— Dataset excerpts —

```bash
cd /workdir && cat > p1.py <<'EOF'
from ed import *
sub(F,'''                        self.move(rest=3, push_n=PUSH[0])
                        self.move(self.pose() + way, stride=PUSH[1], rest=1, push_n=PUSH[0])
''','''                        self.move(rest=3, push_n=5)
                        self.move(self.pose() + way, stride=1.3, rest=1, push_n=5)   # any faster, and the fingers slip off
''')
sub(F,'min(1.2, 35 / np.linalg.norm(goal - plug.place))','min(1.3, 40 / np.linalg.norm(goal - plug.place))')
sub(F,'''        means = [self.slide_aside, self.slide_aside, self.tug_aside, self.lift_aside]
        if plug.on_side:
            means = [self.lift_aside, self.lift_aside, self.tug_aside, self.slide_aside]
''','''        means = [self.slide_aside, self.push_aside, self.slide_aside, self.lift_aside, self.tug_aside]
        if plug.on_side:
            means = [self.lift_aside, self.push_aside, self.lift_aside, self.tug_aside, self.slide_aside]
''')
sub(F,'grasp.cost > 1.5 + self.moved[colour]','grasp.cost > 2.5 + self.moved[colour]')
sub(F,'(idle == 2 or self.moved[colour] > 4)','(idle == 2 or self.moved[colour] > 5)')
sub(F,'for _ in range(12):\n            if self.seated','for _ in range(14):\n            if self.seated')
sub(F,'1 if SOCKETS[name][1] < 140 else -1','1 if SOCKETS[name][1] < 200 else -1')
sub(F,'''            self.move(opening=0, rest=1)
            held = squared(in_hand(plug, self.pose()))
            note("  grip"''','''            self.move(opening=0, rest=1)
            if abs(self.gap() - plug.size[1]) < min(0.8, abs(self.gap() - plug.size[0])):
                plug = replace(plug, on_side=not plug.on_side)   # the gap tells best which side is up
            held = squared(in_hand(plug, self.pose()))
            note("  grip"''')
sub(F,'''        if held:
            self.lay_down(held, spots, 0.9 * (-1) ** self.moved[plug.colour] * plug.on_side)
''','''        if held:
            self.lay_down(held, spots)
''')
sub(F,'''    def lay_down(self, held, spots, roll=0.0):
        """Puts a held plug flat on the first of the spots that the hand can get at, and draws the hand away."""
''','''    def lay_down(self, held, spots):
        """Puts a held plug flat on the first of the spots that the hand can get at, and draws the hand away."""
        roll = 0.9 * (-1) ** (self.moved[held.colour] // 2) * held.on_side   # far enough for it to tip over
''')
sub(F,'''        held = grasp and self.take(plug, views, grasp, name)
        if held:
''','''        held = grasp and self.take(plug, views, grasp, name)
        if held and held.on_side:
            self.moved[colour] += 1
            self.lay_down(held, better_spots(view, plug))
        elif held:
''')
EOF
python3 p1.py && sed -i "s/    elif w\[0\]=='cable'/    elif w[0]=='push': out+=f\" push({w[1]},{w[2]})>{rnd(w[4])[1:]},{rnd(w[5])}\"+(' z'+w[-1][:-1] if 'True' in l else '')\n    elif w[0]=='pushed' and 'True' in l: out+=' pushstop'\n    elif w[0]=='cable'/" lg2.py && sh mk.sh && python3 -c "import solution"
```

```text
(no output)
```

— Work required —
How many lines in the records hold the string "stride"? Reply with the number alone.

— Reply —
2